Por cierto que “Generación Cero” –hoy fácil de acceder en Youtube– tuvo toda la irreverencia propia de esos tiempos y cruzó música de distintos orígenes, con sus pulsos y respiraciones propias. Los eruditos hablan de “triple fusión”, porque sumaron, entrecruzaron, el jazz, el rock y el tango. Desde la misma irreverencia de los músicos, se les podría cuestionar a los eruditos su clasificación, al fin, el jazz, el rock –al menos al argentino– y el tango tienen el mismo origen y la misma sangre: el suburbio, la marginación y el asfalto.
Para aquellos, trágicos, mediados de los ’70 la propuesta de Mederos en “Generación Cero” no sonaba como tango, pero tampoco lo negaba. Al fin, con la aparición de Astor Piazzolla y Eduardo Rovira se había roto un dique que condenaba al tango a una manera, a un estilo, a una mirada, que se estaba haciendo vieja y lejana para las nuevas generaciones. Los Beatles, Los Gatos, Manal y Almendra ganaban el baile de los jóvenes, alternando con las cumbias y los colombianos vallenatos de Los Wawancó y el Cuarteto Imperial.
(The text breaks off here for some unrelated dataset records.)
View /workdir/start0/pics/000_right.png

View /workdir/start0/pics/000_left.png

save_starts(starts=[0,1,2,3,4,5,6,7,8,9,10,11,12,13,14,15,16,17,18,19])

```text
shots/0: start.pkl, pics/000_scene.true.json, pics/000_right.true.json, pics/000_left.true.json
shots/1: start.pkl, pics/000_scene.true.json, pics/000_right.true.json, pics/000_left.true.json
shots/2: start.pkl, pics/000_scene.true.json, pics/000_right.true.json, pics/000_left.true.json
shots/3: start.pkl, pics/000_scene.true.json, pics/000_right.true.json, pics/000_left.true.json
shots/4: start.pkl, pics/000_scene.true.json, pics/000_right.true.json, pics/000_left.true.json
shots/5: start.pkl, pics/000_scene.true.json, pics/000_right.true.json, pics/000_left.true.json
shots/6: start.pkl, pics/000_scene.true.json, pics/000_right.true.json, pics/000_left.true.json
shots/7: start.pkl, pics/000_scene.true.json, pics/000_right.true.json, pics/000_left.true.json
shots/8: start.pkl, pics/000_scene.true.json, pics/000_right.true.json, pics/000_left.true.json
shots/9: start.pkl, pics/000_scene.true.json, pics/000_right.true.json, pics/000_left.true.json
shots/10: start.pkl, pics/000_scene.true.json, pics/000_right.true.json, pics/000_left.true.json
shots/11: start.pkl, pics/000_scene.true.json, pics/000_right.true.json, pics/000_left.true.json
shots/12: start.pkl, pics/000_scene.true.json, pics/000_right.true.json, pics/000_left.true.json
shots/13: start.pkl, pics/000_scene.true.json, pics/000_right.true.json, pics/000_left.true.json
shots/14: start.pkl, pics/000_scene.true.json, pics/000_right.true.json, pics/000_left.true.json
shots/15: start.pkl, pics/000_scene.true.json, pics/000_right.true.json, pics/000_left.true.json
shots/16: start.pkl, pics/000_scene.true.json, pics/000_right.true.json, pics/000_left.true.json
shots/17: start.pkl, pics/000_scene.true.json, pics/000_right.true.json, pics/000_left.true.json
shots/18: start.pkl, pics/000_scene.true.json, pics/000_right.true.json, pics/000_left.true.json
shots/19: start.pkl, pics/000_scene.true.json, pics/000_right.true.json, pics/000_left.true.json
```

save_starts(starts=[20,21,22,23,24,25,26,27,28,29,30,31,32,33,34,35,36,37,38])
El baile y el club de barrio habían sido desplazados por las discotecas y la identidad local se hacía papel picado en nombre de la universalidad, cuando se le daba nombre.
El primer disco del grupo fue “Fuera de broma”, al que siguieron “De todas maneras”,”Todo hoy”,”Buenas noches, Paula”, “Verdades y mentiras” y “Reencuentros”.
Al fin, “Generación Cero”, tal vez anticipando la visión que hoy manifiesta Rodolfo Mederos sobre aquellos tiempos, fue adquiriendo cierta trascendencia y logró reconocimiento del público, especialmente en escenarios fuera de la Argentina. Algo así como recuerdos del futuro.